A fresher take on Super Bowl eats
Guacamole is a simple dip to assemble. (Courtesy photo/Metro / February 1, 2013)
It's the last excuse before maybe Memorial Day to eat stuff that normally shouldn't cross one's plate. Chicken wings and beer go hand-in-hand with watching men smash other men on a green field painted with white lines. Chips and dip are fun for mindlessly chewing.
But if you want to spice your offerings up a few area restaurateurs offer some alternatives.
Brett Brinkel of Mim's Mediterranean Grill of Petoskey looks at food with an eye toward spice and seasonings.
The restaurant offers homemade pita chips, feta dill dip, tzatziki sauce and tabouleh, among other foods, for purchase. Tzatziki is a sauce made with cucumber and Greek yogurt, among other spices, and tabouleh is a salad made with a type of grain called "bulgur wheat," tomatoes, cucumbers and parsley, dressed with a lemon vinaigrette. But it's what you can build with those Mediterranean basics that might make your party.
Brinkel suggests gyro snackers, which he made recently for a business expo.
"It's a triangle of pita bread, a little bit of gyro meat and drizzled with tzatziki sauce, closed with a frill pick," he said. "Those are really cool."
Brinkel also makes a twist on the traditional egg roll — Mediterranean egg rolls. Instead of the shredded cabbage base in traditional egg rolls, Brinkel uses tabouleh and tops it with feta cheese.
"Dip them in tzatziki sauce and they're delicious beyond belief," he said. "A lot of people are going to expect the same type of stuff — a veggie tray with dip — but we're not afraid of flavor here at all."

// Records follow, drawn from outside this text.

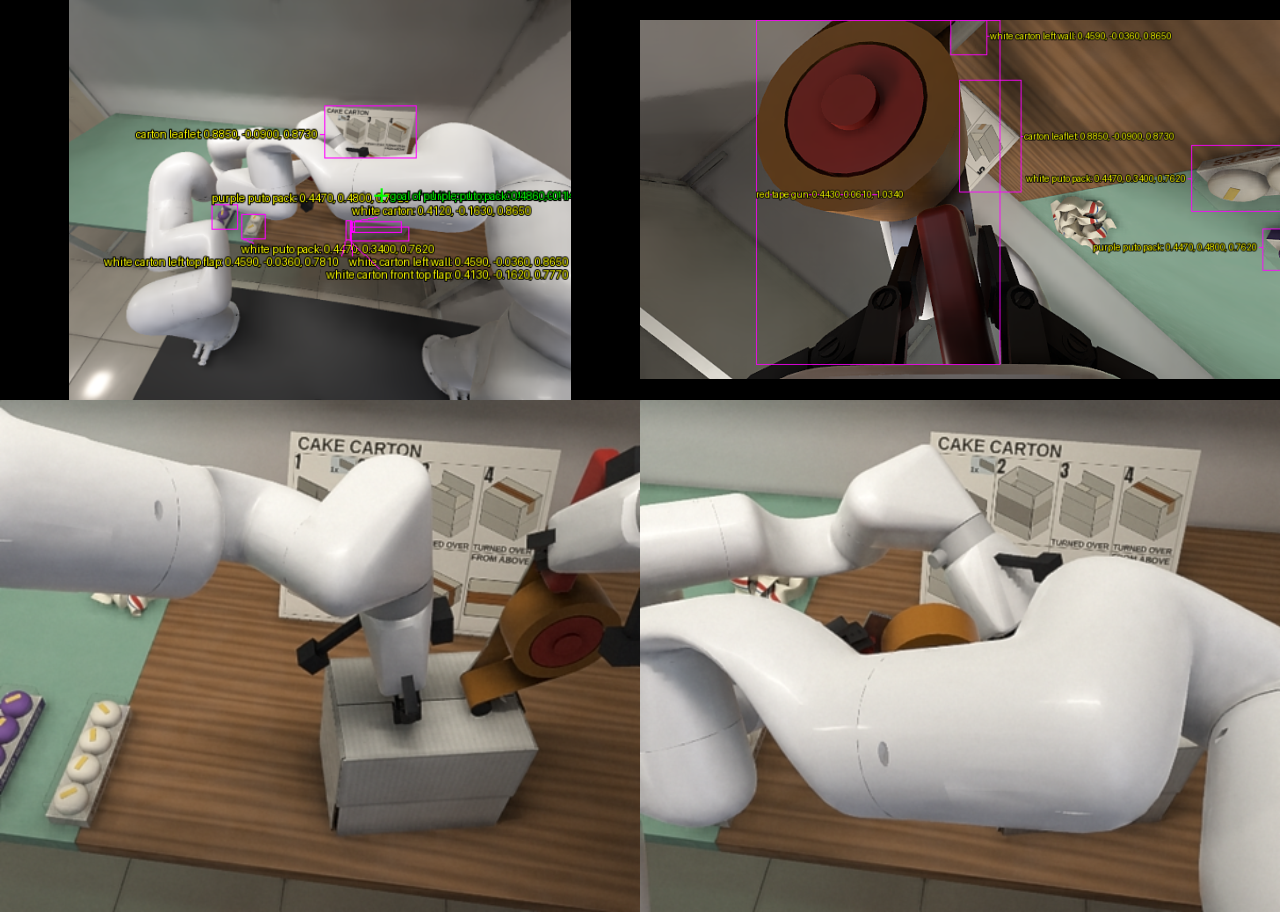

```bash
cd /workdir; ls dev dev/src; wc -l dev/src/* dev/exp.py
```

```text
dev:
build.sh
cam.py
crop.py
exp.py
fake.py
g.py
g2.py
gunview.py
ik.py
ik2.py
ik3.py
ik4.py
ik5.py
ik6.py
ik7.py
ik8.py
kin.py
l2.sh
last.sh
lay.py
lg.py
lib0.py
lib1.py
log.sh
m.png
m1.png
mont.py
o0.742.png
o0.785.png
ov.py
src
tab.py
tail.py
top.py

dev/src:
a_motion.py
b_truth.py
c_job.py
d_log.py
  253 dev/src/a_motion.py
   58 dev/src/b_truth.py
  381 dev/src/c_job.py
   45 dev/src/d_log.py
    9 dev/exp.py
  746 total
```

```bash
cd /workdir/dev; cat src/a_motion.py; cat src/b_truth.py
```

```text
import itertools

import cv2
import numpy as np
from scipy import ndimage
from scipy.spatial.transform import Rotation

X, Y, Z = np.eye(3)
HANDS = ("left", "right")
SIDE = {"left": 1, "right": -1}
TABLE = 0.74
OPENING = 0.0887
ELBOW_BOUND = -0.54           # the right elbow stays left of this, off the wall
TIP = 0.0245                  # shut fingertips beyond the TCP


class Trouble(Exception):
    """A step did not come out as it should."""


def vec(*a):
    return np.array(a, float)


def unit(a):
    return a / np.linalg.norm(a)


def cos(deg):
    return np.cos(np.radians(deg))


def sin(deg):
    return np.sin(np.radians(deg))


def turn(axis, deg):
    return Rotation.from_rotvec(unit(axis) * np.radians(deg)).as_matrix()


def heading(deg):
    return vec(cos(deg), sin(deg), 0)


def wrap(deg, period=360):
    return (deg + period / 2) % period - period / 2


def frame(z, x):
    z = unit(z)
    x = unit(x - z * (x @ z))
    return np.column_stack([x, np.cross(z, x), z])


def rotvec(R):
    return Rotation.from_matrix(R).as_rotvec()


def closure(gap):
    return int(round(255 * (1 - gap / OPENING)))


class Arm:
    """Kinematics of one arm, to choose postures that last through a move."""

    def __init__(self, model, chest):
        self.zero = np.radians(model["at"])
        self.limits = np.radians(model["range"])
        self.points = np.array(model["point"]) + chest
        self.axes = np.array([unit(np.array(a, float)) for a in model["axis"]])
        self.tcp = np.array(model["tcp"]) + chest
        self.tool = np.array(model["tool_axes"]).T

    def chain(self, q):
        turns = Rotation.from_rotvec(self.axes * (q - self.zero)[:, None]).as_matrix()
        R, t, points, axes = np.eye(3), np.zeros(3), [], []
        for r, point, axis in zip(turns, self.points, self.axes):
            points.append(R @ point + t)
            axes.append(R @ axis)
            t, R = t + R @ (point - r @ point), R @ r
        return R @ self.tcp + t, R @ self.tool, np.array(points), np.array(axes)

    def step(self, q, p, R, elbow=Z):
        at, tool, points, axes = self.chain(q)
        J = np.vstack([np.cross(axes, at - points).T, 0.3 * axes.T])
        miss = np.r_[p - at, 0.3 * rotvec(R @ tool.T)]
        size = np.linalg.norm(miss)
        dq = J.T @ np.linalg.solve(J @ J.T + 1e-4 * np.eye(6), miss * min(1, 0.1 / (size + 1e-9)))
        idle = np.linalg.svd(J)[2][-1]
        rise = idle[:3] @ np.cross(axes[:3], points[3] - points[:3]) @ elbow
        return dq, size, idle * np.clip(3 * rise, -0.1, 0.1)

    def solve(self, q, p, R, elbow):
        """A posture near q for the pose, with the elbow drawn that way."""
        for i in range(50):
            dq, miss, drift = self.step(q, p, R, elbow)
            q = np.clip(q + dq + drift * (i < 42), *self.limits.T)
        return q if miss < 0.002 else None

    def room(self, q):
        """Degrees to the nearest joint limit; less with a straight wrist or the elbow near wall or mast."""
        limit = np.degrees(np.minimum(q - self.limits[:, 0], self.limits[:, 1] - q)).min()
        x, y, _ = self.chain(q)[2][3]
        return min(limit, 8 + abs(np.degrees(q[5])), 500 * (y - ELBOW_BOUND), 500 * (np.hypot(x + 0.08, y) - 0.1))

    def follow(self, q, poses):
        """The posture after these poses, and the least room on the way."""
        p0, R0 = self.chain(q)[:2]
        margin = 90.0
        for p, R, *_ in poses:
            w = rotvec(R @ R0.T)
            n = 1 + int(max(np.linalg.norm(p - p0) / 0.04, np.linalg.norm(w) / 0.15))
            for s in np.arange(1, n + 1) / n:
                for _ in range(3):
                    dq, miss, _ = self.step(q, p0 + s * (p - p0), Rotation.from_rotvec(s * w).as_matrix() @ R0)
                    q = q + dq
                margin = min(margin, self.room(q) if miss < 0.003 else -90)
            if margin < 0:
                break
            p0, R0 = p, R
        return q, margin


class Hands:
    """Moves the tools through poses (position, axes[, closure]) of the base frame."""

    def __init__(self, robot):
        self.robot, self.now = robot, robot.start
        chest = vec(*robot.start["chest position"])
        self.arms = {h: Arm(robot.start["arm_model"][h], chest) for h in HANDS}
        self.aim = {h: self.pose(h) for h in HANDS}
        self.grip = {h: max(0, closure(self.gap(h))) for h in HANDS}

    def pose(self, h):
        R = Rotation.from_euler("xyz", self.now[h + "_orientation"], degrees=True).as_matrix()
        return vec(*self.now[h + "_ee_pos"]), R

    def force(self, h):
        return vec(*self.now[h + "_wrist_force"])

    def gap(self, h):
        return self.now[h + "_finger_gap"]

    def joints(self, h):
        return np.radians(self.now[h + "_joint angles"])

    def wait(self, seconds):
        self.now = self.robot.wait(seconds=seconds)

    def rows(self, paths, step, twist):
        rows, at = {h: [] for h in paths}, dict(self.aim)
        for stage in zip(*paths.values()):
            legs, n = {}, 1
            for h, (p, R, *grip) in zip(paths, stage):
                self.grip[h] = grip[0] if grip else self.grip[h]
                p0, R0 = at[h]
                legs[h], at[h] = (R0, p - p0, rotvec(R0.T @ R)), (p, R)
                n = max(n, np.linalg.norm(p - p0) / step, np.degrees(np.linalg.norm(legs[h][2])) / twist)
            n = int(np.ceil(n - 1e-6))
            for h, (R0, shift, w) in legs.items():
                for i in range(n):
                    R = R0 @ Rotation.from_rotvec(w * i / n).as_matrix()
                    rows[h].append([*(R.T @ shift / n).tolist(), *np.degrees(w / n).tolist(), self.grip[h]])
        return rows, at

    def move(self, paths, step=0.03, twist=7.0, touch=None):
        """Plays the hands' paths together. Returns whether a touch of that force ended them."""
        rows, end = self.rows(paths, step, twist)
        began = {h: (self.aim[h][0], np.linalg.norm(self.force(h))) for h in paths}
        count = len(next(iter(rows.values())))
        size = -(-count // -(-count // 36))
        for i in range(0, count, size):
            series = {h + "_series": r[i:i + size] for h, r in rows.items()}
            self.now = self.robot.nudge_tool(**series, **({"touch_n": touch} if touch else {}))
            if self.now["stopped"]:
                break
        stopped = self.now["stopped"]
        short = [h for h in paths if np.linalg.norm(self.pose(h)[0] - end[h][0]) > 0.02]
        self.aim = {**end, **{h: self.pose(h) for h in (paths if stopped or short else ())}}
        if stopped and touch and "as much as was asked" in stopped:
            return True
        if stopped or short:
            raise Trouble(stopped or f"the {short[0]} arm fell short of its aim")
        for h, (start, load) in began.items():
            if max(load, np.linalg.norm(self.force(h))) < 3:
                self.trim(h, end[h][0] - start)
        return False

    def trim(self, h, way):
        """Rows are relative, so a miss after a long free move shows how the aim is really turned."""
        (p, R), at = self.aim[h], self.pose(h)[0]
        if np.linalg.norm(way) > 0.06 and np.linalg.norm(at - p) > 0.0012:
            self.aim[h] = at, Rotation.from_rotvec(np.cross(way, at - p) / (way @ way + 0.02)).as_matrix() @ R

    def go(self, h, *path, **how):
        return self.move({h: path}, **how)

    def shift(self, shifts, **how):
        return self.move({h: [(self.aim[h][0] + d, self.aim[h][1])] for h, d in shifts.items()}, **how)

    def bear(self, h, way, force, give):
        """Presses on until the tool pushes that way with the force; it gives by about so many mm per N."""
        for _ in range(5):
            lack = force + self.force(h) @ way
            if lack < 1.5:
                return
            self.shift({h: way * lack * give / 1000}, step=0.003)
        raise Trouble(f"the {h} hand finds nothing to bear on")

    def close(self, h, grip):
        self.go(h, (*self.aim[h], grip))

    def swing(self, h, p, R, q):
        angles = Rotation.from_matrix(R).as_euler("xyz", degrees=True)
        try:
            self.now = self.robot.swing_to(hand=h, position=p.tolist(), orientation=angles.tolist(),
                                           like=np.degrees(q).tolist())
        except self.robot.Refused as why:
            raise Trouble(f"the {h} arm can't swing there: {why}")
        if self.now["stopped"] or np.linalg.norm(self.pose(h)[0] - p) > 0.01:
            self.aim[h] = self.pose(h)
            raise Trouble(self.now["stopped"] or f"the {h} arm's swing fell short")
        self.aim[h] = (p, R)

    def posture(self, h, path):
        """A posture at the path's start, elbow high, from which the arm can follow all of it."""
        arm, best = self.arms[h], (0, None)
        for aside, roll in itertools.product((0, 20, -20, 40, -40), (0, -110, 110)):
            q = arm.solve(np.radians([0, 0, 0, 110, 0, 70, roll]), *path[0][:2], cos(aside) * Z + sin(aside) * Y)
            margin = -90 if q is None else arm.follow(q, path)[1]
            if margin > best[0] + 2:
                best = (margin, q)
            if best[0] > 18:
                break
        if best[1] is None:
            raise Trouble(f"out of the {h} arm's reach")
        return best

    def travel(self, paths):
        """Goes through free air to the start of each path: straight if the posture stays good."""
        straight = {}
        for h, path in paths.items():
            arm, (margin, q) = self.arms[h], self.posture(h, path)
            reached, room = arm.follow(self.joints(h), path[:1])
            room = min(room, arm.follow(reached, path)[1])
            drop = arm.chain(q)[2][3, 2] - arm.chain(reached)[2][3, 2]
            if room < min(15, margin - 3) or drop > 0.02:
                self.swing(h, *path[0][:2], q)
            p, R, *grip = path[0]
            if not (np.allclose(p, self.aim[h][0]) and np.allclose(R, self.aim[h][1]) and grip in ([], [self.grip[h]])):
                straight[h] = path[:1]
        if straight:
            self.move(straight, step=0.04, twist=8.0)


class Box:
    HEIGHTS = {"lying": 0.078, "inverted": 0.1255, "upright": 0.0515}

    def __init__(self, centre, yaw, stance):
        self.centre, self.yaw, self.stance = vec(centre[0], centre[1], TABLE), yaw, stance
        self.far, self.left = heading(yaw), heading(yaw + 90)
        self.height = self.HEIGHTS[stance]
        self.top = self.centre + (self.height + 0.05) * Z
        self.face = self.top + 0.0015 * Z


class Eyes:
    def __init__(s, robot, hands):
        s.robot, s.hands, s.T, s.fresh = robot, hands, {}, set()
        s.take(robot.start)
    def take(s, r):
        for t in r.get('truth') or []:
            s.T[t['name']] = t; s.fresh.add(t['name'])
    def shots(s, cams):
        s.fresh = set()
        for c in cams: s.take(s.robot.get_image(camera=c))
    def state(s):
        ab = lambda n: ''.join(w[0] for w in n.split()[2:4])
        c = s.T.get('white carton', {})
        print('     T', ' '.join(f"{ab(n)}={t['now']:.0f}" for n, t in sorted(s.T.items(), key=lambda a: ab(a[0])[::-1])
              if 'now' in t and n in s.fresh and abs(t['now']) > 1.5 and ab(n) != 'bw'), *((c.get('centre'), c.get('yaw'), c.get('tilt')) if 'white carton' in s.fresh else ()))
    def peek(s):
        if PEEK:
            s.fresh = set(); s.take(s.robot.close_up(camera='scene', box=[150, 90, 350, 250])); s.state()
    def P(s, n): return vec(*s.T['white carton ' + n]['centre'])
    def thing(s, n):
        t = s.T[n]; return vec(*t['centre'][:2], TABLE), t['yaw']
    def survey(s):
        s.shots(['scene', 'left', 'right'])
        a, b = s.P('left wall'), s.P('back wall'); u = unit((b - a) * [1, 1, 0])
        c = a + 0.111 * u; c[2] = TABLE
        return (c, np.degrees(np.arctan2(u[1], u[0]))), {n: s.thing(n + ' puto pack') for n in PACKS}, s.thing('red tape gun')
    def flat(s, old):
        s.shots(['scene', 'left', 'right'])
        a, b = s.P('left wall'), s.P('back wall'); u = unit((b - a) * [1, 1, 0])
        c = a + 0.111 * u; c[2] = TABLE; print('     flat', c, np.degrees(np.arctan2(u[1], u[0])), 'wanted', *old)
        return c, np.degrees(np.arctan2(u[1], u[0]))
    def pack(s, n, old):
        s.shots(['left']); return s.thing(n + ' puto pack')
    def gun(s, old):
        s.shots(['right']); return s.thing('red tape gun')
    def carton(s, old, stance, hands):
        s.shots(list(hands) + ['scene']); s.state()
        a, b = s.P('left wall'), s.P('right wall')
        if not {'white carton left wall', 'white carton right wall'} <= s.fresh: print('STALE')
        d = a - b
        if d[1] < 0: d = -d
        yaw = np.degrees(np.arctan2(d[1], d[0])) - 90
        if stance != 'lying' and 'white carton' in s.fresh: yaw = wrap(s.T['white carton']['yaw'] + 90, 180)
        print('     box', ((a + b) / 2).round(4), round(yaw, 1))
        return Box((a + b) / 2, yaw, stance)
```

More toward the traditional — but still healthier — side is Matthew Weeber's approach.
Weeber is the deli manager at Grain Train Natural Foods Store in Petoskey.
"When I think of Superbowl, I think of finger food, and I think of dips," he said.
Currently for sale are chicken wings from Cook Family Farm in Gaylord. But don't think you have to deep fry them, said Weeber.
"You can just bake them in the oven," he said. "Depending on how your oven runs, you can bake them 350-400 degrees, which gives them about a 20-30-minute cook time."
Once they're finished, either dress them with your favorite hot wings sauce and toss them on a platter, or combine the sauce with the chicken wings and keep them warm in a crock pot.
"My approach to cooking is to not over-complicate it," said Weeber.
The Grain Train is also selling dips for the big football day. On sale right now is guacamole, but the store also offers a pinto bean dip.
"We use organic Michigan-grown pinto beans," he said. "We're also doing a fresh dill dip with organic fresh dill and fresh parsley."
Serving dips made with fresh ingredients alongside vegetables might entice party-goers to get a few more vegetable servings than they might otherwise.
"My personal goal is to try to get everybody eating fresh fruits and vegetables, and to eat locally here in Northern Michigan," said Weeber.
"You have to be comfortable in the kitchen and comfortable making food in order to do that."